The COVID-19 pandemic has illustrated the critical role played by healthcare for the nation's economy. The leading global economies are opening up due to the rapid production and administration of vaccines. It has become clear that pandemics are a national security risk.
From now on, healthcare is set to receive top priority from public and private entities, with investments flowing in to support cutting-edge research and the development of innovative treatments and other care services. The focus will be diligent in ensuring that the next economic calamity will not be due to a global pandemic.

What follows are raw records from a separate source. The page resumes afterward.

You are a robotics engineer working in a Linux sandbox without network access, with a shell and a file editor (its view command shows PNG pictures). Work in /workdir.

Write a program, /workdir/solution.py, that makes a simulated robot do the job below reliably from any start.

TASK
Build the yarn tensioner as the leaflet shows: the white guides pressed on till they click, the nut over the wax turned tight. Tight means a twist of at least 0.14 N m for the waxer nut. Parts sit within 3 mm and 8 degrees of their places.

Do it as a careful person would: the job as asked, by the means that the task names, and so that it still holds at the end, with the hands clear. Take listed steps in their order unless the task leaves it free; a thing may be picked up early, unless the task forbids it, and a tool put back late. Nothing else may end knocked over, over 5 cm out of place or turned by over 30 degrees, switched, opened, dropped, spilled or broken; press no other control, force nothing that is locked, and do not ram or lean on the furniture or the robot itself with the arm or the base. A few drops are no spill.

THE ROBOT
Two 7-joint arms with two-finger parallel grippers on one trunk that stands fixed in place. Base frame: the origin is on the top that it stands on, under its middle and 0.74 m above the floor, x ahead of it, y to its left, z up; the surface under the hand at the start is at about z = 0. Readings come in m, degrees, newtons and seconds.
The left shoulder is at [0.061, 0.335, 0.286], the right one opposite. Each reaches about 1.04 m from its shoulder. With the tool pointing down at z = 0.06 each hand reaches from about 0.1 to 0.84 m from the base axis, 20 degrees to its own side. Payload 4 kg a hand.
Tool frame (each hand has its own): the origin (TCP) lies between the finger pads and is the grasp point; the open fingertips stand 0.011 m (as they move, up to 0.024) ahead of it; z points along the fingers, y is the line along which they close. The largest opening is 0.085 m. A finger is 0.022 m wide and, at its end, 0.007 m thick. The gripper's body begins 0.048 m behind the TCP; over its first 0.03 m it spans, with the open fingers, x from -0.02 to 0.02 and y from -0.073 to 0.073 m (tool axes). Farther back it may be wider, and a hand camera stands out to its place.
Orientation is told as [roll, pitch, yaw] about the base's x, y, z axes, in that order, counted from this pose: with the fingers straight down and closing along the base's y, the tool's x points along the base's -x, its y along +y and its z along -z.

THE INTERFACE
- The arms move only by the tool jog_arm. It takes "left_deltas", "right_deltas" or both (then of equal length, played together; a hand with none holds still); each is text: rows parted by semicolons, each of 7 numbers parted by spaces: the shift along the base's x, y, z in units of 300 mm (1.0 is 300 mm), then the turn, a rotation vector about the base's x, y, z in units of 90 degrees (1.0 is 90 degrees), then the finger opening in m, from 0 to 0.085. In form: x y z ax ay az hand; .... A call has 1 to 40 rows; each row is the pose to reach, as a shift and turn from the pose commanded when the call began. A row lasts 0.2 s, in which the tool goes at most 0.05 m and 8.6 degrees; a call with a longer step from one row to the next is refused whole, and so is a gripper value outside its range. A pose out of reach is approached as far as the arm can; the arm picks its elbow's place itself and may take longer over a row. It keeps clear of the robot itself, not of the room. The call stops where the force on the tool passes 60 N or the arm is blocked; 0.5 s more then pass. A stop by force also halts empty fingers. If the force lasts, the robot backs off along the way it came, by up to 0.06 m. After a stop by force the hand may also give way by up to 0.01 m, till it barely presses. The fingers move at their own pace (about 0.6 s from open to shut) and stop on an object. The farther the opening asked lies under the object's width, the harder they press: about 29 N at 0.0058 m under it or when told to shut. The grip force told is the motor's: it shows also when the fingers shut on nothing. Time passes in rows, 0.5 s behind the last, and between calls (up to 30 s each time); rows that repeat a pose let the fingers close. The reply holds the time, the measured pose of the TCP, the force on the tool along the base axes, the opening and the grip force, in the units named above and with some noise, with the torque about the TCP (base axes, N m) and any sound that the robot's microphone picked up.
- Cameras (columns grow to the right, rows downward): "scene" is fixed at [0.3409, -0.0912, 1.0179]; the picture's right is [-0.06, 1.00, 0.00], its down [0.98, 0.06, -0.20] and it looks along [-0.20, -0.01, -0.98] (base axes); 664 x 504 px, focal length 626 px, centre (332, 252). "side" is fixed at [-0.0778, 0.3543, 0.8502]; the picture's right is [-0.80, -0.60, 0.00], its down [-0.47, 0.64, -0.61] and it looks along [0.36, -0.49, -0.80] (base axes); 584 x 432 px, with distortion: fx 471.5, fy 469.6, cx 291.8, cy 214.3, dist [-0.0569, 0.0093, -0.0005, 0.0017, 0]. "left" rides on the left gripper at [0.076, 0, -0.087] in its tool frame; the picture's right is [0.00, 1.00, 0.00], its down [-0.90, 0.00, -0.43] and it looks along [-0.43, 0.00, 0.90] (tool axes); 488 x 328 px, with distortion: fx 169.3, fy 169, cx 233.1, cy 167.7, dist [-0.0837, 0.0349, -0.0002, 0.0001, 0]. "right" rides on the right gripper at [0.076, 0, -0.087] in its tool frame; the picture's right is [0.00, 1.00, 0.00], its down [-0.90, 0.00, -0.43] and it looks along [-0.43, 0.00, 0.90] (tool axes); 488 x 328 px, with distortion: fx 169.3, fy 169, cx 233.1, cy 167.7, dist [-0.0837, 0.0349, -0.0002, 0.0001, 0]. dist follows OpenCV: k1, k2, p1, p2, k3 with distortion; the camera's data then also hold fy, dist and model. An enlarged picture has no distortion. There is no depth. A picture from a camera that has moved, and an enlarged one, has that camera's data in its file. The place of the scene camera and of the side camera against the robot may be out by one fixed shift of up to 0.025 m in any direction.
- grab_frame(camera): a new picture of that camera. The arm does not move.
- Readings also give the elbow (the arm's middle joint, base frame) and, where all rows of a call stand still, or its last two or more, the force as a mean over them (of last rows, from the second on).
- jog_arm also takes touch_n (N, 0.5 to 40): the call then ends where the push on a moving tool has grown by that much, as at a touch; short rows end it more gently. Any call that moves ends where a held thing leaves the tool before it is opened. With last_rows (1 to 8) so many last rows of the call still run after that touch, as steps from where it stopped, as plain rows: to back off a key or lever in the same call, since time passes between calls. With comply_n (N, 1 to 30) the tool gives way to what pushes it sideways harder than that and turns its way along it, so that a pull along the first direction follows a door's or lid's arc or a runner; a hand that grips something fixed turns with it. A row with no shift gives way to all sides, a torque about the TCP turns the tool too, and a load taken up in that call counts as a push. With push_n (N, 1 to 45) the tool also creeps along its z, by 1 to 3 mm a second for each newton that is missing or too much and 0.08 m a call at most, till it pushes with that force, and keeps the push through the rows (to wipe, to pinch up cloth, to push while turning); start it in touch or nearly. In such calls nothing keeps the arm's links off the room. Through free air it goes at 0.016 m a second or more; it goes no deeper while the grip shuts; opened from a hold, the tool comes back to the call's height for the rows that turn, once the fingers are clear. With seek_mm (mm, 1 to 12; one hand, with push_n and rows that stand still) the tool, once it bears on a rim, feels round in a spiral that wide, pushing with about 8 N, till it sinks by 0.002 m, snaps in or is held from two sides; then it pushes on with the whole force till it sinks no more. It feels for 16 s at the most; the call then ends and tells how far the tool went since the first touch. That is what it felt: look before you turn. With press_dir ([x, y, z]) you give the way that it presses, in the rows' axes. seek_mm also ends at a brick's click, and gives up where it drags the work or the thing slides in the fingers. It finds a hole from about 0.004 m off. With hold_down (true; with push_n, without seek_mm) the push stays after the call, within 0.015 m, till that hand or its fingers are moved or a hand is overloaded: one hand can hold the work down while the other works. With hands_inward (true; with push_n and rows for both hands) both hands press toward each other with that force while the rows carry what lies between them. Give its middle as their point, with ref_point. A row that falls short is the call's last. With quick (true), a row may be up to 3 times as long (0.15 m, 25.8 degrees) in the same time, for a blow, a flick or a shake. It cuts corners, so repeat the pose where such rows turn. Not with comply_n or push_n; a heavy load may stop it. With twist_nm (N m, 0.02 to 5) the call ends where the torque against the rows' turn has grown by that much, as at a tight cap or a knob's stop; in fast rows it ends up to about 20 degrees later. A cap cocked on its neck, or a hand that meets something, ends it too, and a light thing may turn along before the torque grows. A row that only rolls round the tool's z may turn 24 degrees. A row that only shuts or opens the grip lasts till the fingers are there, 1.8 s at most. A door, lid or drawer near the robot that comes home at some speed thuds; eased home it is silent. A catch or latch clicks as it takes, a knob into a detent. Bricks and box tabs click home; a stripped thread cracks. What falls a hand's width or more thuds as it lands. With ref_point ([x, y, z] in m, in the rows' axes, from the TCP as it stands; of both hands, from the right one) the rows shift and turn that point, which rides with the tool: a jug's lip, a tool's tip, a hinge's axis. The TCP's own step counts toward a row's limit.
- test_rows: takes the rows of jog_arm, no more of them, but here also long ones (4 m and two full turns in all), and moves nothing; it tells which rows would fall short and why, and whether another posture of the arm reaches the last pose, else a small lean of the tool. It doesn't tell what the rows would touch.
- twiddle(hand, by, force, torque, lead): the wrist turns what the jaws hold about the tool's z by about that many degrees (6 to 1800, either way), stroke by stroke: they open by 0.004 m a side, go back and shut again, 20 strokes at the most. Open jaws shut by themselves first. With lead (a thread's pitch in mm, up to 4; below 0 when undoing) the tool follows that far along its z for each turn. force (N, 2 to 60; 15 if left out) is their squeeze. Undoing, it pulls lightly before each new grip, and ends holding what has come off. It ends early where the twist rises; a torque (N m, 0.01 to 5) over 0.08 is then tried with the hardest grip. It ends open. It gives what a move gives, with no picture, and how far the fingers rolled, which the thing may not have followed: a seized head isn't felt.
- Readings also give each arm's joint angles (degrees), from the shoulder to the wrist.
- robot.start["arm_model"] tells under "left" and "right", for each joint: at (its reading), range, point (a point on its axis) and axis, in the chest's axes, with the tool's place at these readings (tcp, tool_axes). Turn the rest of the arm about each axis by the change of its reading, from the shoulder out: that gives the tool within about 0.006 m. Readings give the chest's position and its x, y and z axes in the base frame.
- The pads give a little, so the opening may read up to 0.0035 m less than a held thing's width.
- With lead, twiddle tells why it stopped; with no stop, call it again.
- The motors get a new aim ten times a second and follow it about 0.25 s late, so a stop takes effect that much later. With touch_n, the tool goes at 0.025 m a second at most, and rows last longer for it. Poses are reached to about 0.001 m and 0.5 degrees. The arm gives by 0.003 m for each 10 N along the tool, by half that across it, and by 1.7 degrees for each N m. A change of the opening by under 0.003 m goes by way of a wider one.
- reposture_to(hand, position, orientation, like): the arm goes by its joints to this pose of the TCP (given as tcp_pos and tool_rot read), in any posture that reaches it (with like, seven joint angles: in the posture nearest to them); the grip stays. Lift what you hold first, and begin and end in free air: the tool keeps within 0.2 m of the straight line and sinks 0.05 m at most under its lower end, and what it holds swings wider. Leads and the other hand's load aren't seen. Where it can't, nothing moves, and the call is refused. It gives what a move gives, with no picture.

For most individual investors, healthcare is an industry where products and services are hard to comprehend. I can hardly pronounce the names of some of the top-selling drugs globally, let alone understand the comparison with treatments from other pharma companies and biosimilars.
The likes of Warren Buffett have repeatedly highlighted the complexity of this industry. In 1999, Mr. Buffett mentioned that pharma/biotech is a desirable industry producing massive cash flows, but it is hard to single out a clear winner.
He added that buying a group of companies at attractive valuations is likely the best idea. Seeing the attractive valuation, the legendary investor took sizeable positions in Merck (MRK), AbbVie (ABBV), and Bristol Myers Squibb (BMY) earlier this year.
Today, the pharma and biotech industry is among the cheapest valued, and our recommendation is to get diversified exposure to this vital sector. THW is one of our top picks to generate passive income from this focus on healthcare.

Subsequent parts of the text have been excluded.